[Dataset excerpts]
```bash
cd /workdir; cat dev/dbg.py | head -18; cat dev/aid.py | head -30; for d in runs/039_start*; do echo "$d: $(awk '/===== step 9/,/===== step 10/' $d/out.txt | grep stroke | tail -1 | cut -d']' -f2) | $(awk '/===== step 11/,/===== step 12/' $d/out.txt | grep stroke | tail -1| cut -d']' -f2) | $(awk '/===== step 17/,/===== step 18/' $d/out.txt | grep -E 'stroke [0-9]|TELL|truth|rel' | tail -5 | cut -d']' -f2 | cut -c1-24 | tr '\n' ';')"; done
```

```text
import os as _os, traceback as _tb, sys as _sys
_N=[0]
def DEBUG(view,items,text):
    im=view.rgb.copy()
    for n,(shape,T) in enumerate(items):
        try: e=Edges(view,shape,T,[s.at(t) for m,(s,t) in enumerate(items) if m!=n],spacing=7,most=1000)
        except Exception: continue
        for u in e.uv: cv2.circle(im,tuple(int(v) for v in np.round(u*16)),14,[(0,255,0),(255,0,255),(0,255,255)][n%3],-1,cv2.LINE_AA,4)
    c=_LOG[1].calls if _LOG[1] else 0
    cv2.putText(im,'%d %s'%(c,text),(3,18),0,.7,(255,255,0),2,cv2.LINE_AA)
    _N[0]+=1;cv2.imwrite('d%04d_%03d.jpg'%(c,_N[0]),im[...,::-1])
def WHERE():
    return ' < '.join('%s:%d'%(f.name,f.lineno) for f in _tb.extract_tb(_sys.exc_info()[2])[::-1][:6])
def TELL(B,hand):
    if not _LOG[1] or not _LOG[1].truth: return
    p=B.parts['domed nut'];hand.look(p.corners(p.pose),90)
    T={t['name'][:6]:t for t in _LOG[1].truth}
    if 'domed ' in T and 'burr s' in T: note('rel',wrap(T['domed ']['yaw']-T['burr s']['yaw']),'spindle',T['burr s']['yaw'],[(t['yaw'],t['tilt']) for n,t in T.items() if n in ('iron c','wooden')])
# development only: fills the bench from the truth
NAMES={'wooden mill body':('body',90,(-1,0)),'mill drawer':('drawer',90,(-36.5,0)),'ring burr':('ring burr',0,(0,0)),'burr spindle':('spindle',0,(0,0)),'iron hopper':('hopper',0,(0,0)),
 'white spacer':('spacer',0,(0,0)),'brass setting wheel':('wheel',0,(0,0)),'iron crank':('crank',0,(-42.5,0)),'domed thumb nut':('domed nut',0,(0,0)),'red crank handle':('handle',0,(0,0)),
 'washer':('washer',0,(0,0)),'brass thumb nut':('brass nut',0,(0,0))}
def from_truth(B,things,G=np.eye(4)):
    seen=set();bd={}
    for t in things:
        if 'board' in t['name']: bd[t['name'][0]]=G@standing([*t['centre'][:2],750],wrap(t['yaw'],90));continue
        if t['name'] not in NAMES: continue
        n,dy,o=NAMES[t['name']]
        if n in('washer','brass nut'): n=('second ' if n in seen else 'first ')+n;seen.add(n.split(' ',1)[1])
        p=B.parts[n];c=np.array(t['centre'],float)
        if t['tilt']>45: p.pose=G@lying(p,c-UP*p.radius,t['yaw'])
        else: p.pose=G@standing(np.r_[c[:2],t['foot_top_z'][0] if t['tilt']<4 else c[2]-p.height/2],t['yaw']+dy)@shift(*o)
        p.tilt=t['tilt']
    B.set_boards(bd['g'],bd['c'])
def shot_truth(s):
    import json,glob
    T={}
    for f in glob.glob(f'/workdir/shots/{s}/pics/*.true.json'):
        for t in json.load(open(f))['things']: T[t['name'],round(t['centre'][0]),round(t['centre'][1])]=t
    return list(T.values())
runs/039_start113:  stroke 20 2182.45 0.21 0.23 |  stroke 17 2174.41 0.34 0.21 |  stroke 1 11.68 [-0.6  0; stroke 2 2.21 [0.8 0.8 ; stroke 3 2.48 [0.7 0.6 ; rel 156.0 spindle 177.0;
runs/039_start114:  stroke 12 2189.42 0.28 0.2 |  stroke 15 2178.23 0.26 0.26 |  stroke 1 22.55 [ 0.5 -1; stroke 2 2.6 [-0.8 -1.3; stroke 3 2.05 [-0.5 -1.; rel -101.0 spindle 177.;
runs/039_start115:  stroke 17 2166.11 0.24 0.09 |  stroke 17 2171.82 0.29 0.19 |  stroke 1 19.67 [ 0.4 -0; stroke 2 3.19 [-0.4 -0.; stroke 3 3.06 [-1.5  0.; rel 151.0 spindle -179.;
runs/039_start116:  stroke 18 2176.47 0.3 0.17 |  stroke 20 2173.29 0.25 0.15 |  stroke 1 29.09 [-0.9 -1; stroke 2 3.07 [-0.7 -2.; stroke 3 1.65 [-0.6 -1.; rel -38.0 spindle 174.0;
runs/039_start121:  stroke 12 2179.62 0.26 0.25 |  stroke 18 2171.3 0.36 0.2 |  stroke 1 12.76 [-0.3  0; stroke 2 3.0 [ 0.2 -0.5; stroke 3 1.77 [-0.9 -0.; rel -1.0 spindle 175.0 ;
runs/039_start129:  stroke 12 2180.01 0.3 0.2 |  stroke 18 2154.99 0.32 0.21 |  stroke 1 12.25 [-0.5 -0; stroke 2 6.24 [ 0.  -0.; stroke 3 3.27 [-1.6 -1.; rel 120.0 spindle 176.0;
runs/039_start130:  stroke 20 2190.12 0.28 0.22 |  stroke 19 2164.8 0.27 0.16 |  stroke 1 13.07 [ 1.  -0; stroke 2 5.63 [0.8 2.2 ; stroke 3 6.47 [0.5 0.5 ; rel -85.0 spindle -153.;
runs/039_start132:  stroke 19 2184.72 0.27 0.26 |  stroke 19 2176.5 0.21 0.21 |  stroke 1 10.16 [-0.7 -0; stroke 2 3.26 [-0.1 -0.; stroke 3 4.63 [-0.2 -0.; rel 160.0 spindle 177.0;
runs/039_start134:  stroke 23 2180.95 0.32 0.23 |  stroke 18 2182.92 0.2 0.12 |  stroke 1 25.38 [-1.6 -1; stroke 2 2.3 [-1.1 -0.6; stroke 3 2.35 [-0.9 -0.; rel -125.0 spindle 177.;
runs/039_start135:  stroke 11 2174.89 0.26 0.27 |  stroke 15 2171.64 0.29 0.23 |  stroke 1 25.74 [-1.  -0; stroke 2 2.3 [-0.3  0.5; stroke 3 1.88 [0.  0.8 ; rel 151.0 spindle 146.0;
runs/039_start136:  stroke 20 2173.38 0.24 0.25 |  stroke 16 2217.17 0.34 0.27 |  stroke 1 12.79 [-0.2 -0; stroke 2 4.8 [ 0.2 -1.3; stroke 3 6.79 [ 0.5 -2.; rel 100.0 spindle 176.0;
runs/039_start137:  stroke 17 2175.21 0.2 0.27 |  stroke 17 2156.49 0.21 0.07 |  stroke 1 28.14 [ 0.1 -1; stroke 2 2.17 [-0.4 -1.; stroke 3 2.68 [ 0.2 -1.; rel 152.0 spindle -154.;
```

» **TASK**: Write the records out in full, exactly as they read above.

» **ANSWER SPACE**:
```bash
cd /workdir; cat dev/dbg.py | head -18; cat dev/aid.py | head -30; for d in runs/039_start*; do echo "$d: $(awk '/===== step 9/,/===== step 10/' $d/out.txt | grep stroke | tail -1 | cut -d']' -f2) | $(awk '/===== step 11/,/===== step 12/' $d/out.txt | grep stroke | tail -1| cut -d']' -f2) | $(awk '/===== step 17/,/===== step 18/' $d/out.txt | grep -E 'stroke [0-9]|TELL|truth|rel' | tail -5 | cut -d']' -f2 | cut -c1-24 | tr '\n' ';')"; done
```

```text
import os as _os, traceback as _tb, sys as _sys
_N=[0]
def DEBUG(view,items,text):
    im=view.rgb.copy()
    for n,(shape,T) in enumerate(items):
        try: e=Edges(view,shape,T,[s.at(t) for m,(s,t) in enumerate(items) if m!=n],spacing=7,most=1000)
        except Exception: continue
        for u in e.uv: cv2.circle(im,tuple(int(v) for v in np.round(u*16)),14,[(0,255,0),(255,0,255),(0,255,255)][n%3],-1,cv2.LINE_AA,4)
    c=_LOG[1].calls if _LOG[1] else 0
    cv2.putText(im,'%d %s'%(c,text),(3,18),0,.7,(255,255,0),2,cv2.LINE_AA)
    _N[0]+=1;cv2.imwrite('d%04d_%03d.jpg'%(c,_N[0]),im[...,::-1])
def WHERE():
    return ' < '.join('%s:%d'%(f.name,f.lineno) for f in _tb.extract_tb(_sys.exc_info()[2])[::-1][:6])
def TELL(B,hand):
    if not _LOG[1] or not _LOG[1].truth: return
    p=B.parts['domed nut'];hand.look(p.corners(p.pose),90)
    T={t['name'][:6]:t for t in _LOG[1].truth}
    if 'domed ' in T and 'burr s' in T: note('rel',wrap(T['domed ']['yaw']-T['burr s']['yaw']),'spindle',T['burr s']['yaw'],[(t['yaw'],t['tilt']) for n,t in T.items() if n in ('iron c','wooden')])
# development only: fills the bench from the truth
NAMES={'wooden mill body':('body',90,(-1,0)),'mill drawer':('drawer',90,(-36.5,0)),'ring burr':('ring burr',0,(0,0)),'burr spindle':('spindle',0,(0,0)),'iron hopper':('hopper',0,(0,0)),
 'white spacer':('spacer',0,(0,0)),'brass setting wheel':('wheel',0,(0,0)),'iron crank':('crank',0,(-42.5,0)),'domed thumb nut':('domed nut',0,(0,0)),'red crank handle':('handle',0,(0,0)),
 'washer':('washer',0,(0,0)),'brass thumb nut':('brass nut',0,(0,0))}
def from_truth(B,things,G=np.eye(4)):
    seen=set();bd={}
    for t in things:
        if 'board' in t['name']: bd[t['name'][0]]=G@standing([*t['centre'][:2],750],wrap(t['yaw'],90));continue
        if t['name'] not in NAMES: continue
        n,dy,o=NAMES[t['name']]
        if n in('washer','brass nut'): n=('second ' if n in seen else 'first ')+n;seen.add(n.split(' ',1)[1])
        p=B.parts[n];c=np.array(t['centre'],float)
        if t['tilt']>45: p.pose=G@lying(p,c-UP*p.radius,t['yaw'])
        else: p.pose=G@standing(np.r_[c[:2],t['foot_top_z'][0] if t['tilt']<4 else c[2]-p.height/2],t['yaw']+dy)@shift(*o)
        p.tilt=t['tilt']
    B.set_boards(bd['g'],bd['c'])
def shot_truth(s):
    import json,glob
    T={}
    for f in glob.glob(f'/workdir/shots/{s}/pics/*.true.json'):
        for t in json.load(open(f))['things']: T[t['name'],round(t['centre'][0]),round(t['centre'][1])]=t
    return list(T.values())
runs/039_start113:  stroke 20 2182.45 0.21 0.23 |  stroke 17 2174.41 0.34 0.21 |  stroke 1 11.68 [-0.6  0; stroke 2 2.21 [0.8 0.8 ; stroke 3 2.48 [0.7 0.6 ; rel 156.0 spindle 177.0;
runs/039_start114:  stroke 12 2189.42 0.28 0.2 |  stroke 15 2178.23 0.26 0.26 |  stroke 1 22.55 [ 0.5 -1; stroke 2 2.6 [-0.8 -1.3; stroke 3 2.05 [-0.5 -1.; rel -101.0 spindle 177.;
runs/039_start115:  stroke 17 2166.11 0.24 0.09 |  stroke 17 2171.82 0.29 0.19 |  stroke 1 19.67 [ 0.4 -0; stroke 2 3.19 [-0.4 -0.; stroke 3 3.06 [-1.5  0.; rel 151.0 spindle -179.;
runs/039_start116:  stroke 18 2176.47 0.3 0.17 |  stroke 20 2173.29 0.25 0.15 |  stroke 1 29.09 [-0.9 -1; stroke 2 3.07 [-0.7 -2.; stroke 3 1.65 [-0.6 -1.; rel -38.0 spindle 174.0;
runs/039_start121:  stroke 12 2179.62 0.26 0.25 |  stroke 18 2171.3 0.36 0.2 |  stroke 1 12.76 [-0.3  0; stroke 2 3.0 [ 0.2 -0.5; stroke 3 1.77 [-0.9 -0.; rel -1.0 spindle 175.0 ;
runs/039_start129:  stroke 12 2180.01 0.3 0.2 |  stroke 18 2154.99 0.32 0.21 |  stroke 1 12.25 [-0.5 -0; stroke 2 6.24 [ 0.  -0.; stroke 3 3.27 [-1.6 -1.; rel 120.0 spindle 176.0;
runs/039_start130:  stroke 20 2190.12 0.28 0.22 |  stroke 19 2164.8 0.27 0.16 |  stroke 1 13.07 [ 1.  -0; stroke 2 5.63 [0.8 2.2 ; stroke 3 6.47 [0.5 0.5 ; rel -85.0 spindle -153.;
runs/039_start132:  stroke 19 2184.72 0.27 0.26 |  stroke 19 2176.5 0.21 0.21 |  stroke 1 10.16 [-0.7 -0; stroke 2 3.26 [-0.1 -0.; stroke 3 4.63 [-0.2 -0.; rel 160.0 spindle 177.0;
runs/039_start134:  stroke 23 2180.95 0.32 0.23 |  stroke 18 2182.92 0.2 0.12 |  stroke 1 25.38 [-1.6 -1; stroke 2 2.3 [-1.1 -0.6; stroke 3 2.35 [-0.9 -0.; rel -125.0 spindle 177.;
runs/039_start135:  stroke 11 2174.89 0.26 0.27 |  stroke 15 2171.64 0.29 0.23 |  stroke 1 25.74 [-1.  -0; stroke 2 2.3 [-0.3  0.5; stroke 3 1.88 [0.  0.8 ; rel 151.0 spindle 146.0;
runs/039_start136:  stroke 20 2173.38 0.24 0.25 |  stroke 16 2217.17 0.34 0.27 |  stroke 1 12.79 [-0.2 -0; stroke 2 4.8 [ 0.2 -1.3; stroke 3 6.79 [ 0.5 -2.; rel 100.0 spindle 176.0;
runs/039_start137:  stroke 17 2175.21 0.2 0.27 |  stroke 17 2156.49 0.21 0.07 |  stroke 1 28.14 [ 0.1 -1; stroke 2 2.17 [-0.4 -1.; stroke 3 2.68 [ 0.2 -1.; rel 152.0 spindle -154.;
```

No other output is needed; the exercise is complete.